Just in case, here is the only place in the code where 'defer' actually makes
difference.

dsl_destroy_snapshot_sync_impl:
        if (defer &&
            (ds->ds_userrefs > 0 ||
            dsl_dataset_phys(ds)->ds_num_children > 1)) {
                ASSERT(spa_version(dp->dp_spa) >= SPA_VERSION_USERREFS);
                dmu_buf_will_dirty(ds->ds_dbuf, tx);
                dsl_dataset_phys(ds)->ds_flags |= DS_FLAG_DEFER_DESTROY;
                spa_history_log_internal_ds(ds, "defer_destroy", tx, "");
                return;
        }


> Anyway, the “seems to be writing out a lot of queued up ZIL data” at “zfs
> mount -a” time was definitely a real problem - it mounted most of the
> filesystems pretty quickly but then was “extremely slow” for a couple of them
> (and was causing a lot of I/O). Like 4-6 hours. Luckily that one was one of
> our backup servers and during a time when the only one it frustrated was me…
> I’d hate that to happen for one of the frontend (NFS/SMB-serving) servers
> during office hours :-)

I don't doubt that, I just tried to explain that whatever was in ZIL could not
come from zfs destroy.  It was something else.

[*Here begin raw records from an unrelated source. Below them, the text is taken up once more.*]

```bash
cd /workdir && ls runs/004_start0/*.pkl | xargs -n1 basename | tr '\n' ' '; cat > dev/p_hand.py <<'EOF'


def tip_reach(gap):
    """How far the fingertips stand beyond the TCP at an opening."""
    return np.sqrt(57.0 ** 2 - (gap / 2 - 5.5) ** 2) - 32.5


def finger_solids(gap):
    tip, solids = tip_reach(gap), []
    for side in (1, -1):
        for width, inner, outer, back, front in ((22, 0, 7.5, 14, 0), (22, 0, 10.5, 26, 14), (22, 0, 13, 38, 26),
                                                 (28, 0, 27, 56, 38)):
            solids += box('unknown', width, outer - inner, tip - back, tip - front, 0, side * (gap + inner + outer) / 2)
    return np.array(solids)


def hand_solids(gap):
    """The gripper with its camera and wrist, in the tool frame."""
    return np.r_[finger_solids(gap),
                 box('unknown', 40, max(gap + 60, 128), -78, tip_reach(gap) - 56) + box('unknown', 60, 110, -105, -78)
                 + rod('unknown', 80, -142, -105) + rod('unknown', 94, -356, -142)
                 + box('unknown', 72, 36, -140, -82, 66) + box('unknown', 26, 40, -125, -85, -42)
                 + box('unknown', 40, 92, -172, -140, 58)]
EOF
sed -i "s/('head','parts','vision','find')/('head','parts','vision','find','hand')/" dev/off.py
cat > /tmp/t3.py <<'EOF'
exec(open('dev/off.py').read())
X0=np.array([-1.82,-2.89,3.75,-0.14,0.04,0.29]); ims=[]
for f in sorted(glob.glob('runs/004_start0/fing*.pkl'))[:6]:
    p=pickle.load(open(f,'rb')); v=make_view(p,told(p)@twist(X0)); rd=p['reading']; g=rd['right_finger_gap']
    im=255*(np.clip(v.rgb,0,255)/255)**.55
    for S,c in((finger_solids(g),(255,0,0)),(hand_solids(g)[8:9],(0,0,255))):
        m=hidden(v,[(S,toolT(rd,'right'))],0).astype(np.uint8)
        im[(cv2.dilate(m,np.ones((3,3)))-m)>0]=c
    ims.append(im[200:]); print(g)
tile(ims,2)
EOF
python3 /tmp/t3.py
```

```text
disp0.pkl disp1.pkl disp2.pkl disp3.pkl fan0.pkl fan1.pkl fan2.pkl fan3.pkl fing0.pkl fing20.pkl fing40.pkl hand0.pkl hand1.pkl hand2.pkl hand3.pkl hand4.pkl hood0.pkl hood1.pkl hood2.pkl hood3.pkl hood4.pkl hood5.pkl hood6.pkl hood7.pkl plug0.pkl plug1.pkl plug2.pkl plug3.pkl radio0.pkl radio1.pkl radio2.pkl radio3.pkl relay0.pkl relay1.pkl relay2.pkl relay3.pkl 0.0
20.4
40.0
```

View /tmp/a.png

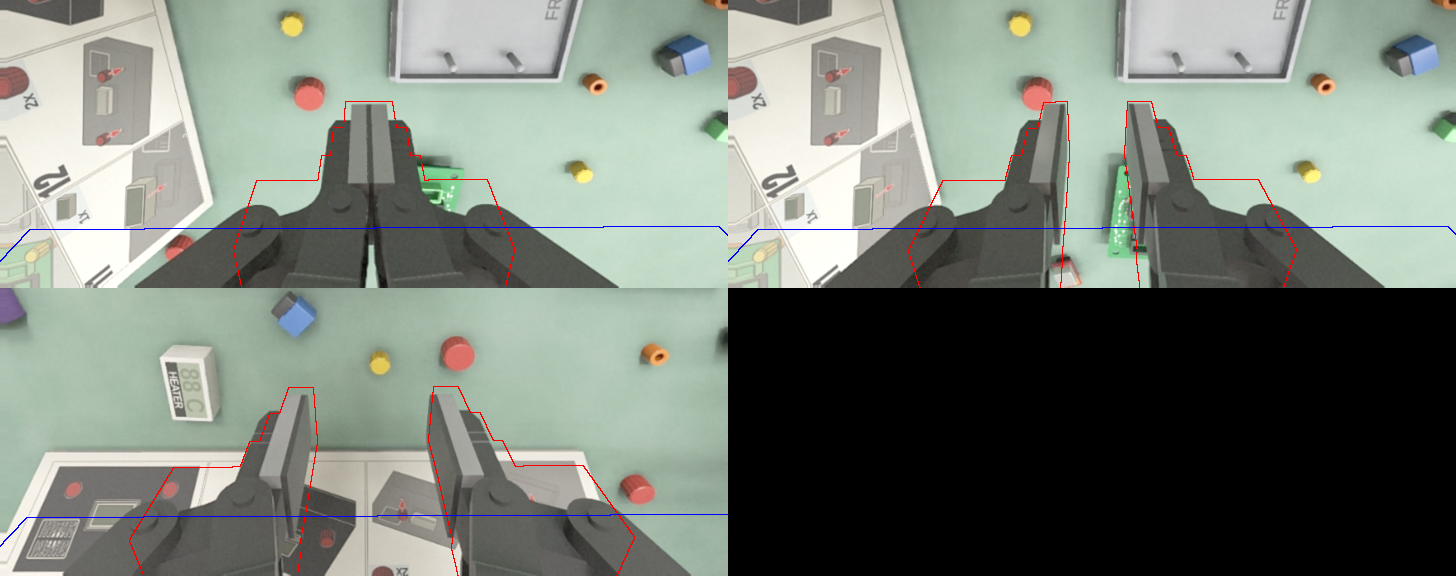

>> On 12 Apr 2020, at 13:26, Andriy Gapon <avg@FreeBSD.org> wrote:
>> 
>> 
>> On 12/04/2020 00:24, Peter Eriksson wrote:
>>> Another fun thing that might happen is if you reboot your server and
>>> happen to have a lot of queued up writes in the ZIL (for example if you
>>> did a “zfs destroy -d -r POOL@snapshots” (deferred(background) destroys
>>> of snapshots) and do a hard reboot while it’s busy it will “write out”
>>> those queued transactions at filesystem mount time during the boot
>>> sequence
>> 
>> Just nitpicking on two bits of incorrect information here. First, zfs
>> destroy never uses ZIL.  Never.  ZIL is used only for ZPL operations like
>> file writes, renames, removes, etc.  The things that you can do with Posix 
>> system calls (~ VFS KPI).
>> 
>> Second, zfs destroy -d is not a background destroy.  It is a deferred
>> destroy. That means that either the destroy is done immediately if a
>> snapshot has no holds which means no user holds and no clones.  Or the
>> destroy is postponed until holds are gone, that is, the last clone or the
>> last user hold is removed.
>> 
>> Note, however, that unless you have a very ancient pool version destroying
>> a snapshot means that the snapshot object is removed and all blocks
>> belonging to the snapshot are queued for freeing.  Their actual freeing is
>> done asynchronously ("in background") and can be spread over multiple TXG
>> periods. That's done regardless of whether -d was used.